Mar 222013
 

There are a number of anti-avoidance measures aimed at closing various loopholes in the corporate tax legislation. These are all targeted at loss buying – on top of the loophole closures, we have two new targeted anti-avoidance rules, or TAARs as we like to call them in the tax world.

The date on which these rules begin to bite is 20 March 2013, the date of this year’s Budget. The  “loophole-closure” rules apply to changes in the relevant company’s ownership occurring on or after 20 March 2013. This is the same for the TAARs but there is an exception in the case where the “qualifying change” occurs as a result of an unconditional obligation entered into before 20 March 2013.

So what are the anti-avoidance measures?

As stated above, they are mainly targeted at transactions that are geared towards acquiring the tax losses of another company.
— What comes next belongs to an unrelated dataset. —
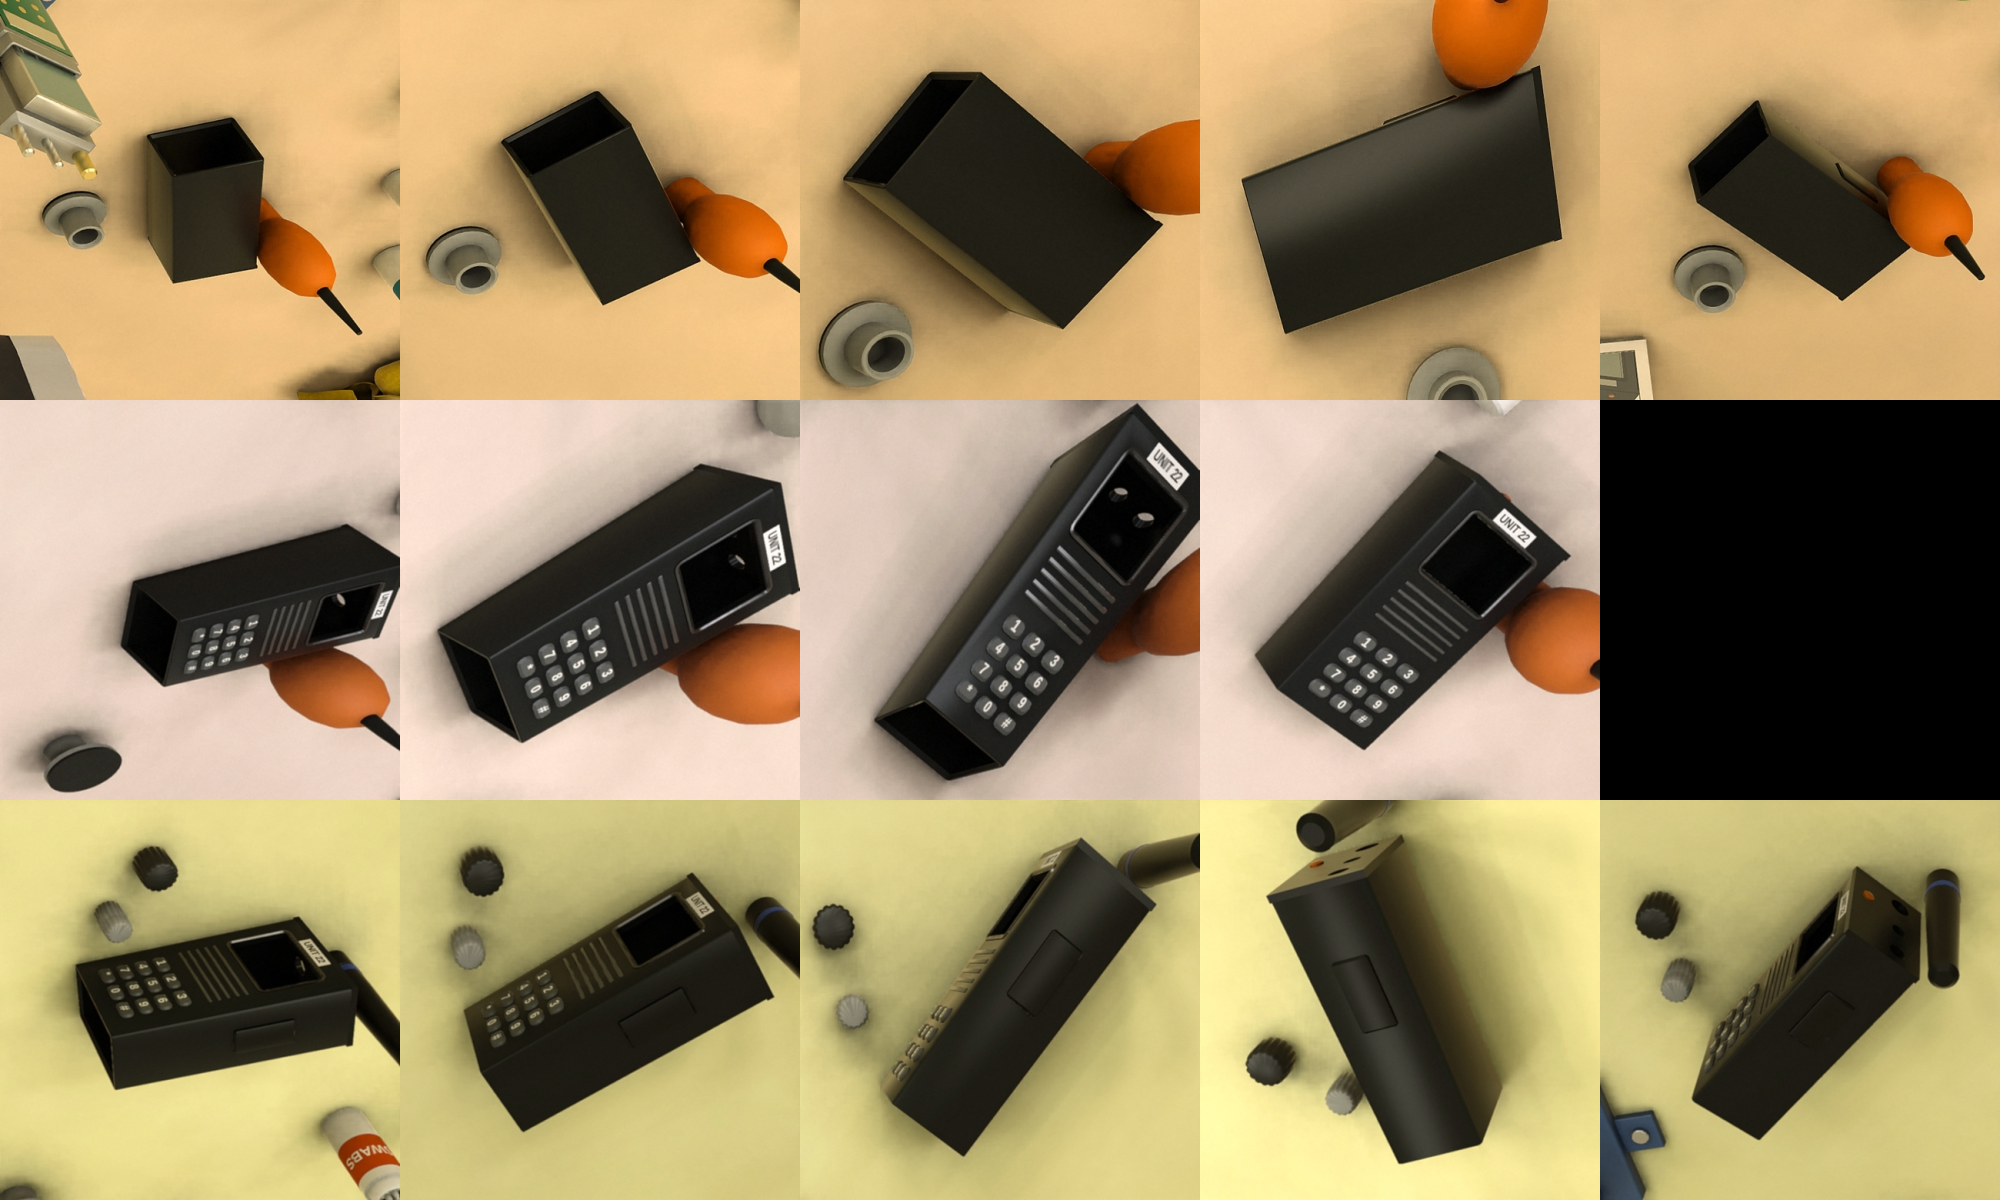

These are:

Restriction on loss relief when a shell company changes ownership;

Tightening of the rules on claiming trading losses following a change in corporate ownership;

Restrictions on group relief – amendment of “gross profits” to include CFC profits;

Restrictions on capital allowance buying;

A new Deduction Transfer TAAR; and

A new  Profit Transfer TAAR.

We shall look at these new rules in the above order.

Restriction on loss relief – shell companies

A shell company is simply a company that is not carrying on a trade, property or investment business.  The following types of tax deduction are restricted if the shell company changes ownership:

  • Non-trading loan relationship debits relating to the period before the change in ownership;
  • Carry across relief of non-trading loan relationships deficits following the change in ownership; and
  • Non-trading losses on intangibles incurred before the change in ownership.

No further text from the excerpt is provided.